The line at the door was getting longer still and all the tables were filled, when I saw a lady making her way up to the hostess. She was not quite prim and proper, but she was well groomed and dressed, over-dressed compared to about everyone else in her actual conservative shirtwaist dress, low heels, makeup indiscernible if at all, hair not “done,” but short and well managed . . . and gray. She appeared to be a trim 60 or so, and being in that range by now myself, I took interest. She spoke to Sandy for a moment, and I could tell she was sorry to hear about whatever the wait had grown to by then. She nodded, gave her name, took one of those buzzer “your table’s ready” things, and headed back out onto the deck to wait in line until called.

I was raised to be a good scout, and here was my chance to get in my daily good turn, I thought. I got up, got Sandy’s “of course” answer to my question, and went outside. The lady in question was standing to the side, looking at her phone, when I interrupted, “Pardon me, but I noticed you’re waiting, and I’ve just been seated, solo, at a table for two. Would you care to dine with a stranger?”

She looked up at me, my 5’10” not exactly towering, but above her petite 5’4″ or so, and said, “No, thank you. I’ll just wait.”

“Your choice, but with this crowd, you may starve. I’m pretty harmless, it will be in public, I won’t even talk if you don’t want to, and we’ll do separate checks – I’m not trying to hustle you, I just have two chairs and only need one.”

She smiled a little at that, considered it, and said, “Well, if you’re sure I won’t be . . . “

I didn’t know just what she wouldn’t be, but I cut in and said, “Not at all, I’ll enjoy the company.”

And with that, we made it back to the table, me leading the way, as is illegal bahis a gentleman’s role in a crowd, of course.

Seated, I signaled and Josh, the waiter, came over with a fresh water, menu, and place setting for her. “Here you go, Mike,” he said.

“Thanks, Josh,” I answered, and introduced myself. “So, after that, obviously, I’m Mike – not exactly a local, but I do know the folks here, and you’ve made a good choice if you’re after seafood.”

“Hello then, I’m Margaret, far from being a local. This is my first time here at this beach, and thus my first here at this restaurant as well.”

The dinner went from there. Between Josh and the staff, they even managed to bring out our courses at the same time, despite my having ordered earlier. We didn’t tarry, not wanting to make the tourists wait any longer than they had to, but didn’t rush either. We chatted and enjoyed the food, swapping views of wallet photos of family and quick auto-bio stories while waiting for courses. I tipped well, in cash, as always, and we got up to leave, each having enjoyed an ample sufficiency.

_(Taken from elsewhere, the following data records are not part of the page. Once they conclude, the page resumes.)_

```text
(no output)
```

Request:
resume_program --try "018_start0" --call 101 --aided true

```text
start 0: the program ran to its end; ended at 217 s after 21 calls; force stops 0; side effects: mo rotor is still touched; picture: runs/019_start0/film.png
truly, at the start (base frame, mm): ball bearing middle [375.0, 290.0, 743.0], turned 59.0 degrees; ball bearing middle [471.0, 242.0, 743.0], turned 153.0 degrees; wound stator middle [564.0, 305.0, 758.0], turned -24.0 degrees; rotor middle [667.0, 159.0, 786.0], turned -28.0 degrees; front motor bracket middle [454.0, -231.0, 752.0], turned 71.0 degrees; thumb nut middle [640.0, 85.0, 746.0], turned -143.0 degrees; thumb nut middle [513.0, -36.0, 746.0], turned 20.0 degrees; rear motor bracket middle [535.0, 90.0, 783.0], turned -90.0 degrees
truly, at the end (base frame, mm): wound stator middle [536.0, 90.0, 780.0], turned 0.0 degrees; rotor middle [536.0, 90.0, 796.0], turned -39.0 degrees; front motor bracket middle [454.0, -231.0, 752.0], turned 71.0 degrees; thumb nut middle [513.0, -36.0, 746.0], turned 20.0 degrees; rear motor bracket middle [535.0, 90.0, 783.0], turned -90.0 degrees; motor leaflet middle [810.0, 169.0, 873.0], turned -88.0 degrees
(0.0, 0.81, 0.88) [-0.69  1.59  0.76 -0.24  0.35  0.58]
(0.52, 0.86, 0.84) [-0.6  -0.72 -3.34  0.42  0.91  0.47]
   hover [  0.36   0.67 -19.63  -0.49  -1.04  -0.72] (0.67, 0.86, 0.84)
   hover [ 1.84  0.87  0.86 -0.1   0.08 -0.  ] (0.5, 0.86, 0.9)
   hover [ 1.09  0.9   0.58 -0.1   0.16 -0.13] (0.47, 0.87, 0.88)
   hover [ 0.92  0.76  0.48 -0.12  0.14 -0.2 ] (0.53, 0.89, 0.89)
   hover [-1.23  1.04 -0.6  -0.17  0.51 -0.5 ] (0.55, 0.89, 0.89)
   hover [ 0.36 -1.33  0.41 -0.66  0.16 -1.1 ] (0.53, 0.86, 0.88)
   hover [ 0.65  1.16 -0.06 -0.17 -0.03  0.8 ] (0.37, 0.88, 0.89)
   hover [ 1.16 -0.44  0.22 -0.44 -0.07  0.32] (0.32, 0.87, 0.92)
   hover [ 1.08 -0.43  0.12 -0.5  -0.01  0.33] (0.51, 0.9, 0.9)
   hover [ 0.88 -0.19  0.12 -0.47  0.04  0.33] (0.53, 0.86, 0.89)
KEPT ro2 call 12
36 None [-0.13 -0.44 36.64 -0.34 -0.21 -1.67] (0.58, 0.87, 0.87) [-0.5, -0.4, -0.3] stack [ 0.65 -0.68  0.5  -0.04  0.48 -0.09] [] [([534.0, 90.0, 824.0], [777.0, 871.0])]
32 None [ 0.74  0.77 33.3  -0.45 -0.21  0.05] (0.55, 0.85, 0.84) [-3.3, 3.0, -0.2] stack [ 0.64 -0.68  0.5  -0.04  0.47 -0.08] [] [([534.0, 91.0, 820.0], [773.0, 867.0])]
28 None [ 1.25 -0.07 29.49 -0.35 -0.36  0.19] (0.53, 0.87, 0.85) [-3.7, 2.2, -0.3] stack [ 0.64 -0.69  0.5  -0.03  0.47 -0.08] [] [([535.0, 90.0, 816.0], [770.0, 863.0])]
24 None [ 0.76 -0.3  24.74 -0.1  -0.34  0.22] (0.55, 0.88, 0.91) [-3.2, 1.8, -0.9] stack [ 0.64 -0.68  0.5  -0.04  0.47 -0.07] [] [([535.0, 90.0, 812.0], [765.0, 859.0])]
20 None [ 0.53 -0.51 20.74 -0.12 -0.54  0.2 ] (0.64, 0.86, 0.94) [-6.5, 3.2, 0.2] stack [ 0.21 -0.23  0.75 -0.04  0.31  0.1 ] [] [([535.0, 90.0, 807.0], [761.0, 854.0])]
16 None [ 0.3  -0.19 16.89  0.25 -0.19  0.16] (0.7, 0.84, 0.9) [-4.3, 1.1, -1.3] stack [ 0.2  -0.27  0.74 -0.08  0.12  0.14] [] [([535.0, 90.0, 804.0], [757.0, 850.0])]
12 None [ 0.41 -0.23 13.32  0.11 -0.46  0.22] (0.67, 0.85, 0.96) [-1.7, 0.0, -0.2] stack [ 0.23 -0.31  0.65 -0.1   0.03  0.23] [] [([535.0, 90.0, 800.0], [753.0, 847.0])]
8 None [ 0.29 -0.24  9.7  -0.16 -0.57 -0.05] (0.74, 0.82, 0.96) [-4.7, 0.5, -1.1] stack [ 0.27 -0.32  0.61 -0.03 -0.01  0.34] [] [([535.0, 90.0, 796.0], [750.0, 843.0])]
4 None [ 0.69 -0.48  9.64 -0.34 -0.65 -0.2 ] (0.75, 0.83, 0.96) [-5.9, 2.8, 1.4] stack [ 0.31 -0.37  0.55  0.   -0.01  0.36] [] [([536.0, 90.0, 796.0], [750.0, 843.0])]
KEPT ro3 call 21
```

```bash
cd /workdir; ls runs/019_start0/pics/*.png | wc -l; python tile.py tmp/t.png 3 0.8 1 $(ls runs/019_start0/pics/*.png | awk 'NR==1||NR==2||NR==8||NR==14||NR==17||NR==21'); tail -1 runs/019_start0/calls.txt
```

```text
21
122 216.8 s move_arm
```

During the dinner, I’d learned that she had arrived late the day before, spending the current day strolling on the beach looking for shells, watching the albatross formations, and seeing a couple of dolphins (an exciting chapter for her). She was a widow, a high school head librarian on holiday, advised by friends that she needed a break, a time for just herself for a change. Her plan was to stroll on the beach, read some totally forgettable pulp novels, soak in whatever local saltwater culture there might be, and get all refreshed for the next school year. She’d picked the beach almost off-hand, after some internet searching, looking for uncrowded and good sand, not the usual tourist attractions of sights to see, bars to haunt, and crowds to mingle with. She was also leaving the day after tomorrow, heading off to see her sister before returning home.

I mentioned that I had friends who let me stay at their beach house, but I didn’t say just where it was. I did say that I knew of the absolutely best stretch of beach anywhere, if strolling and collecting the occasional whole shell was the aim. After she’d said that sounded grand and I had explained where it was and that it was far away from the tourist crowds she’d be likely to encounter nearer by, I mentioned that, in an oh, by the way kind of way, that it was a naturist beach.

“Naturist?” she said, either not knowing the term or knowing it but not sure she’d heard me right – it can sound like ‘natural’ when it’s just dropped into a conversation with the unsuspecting ear.

“Well, naturist-optional, I suppose,” I said, and waited for her reaction.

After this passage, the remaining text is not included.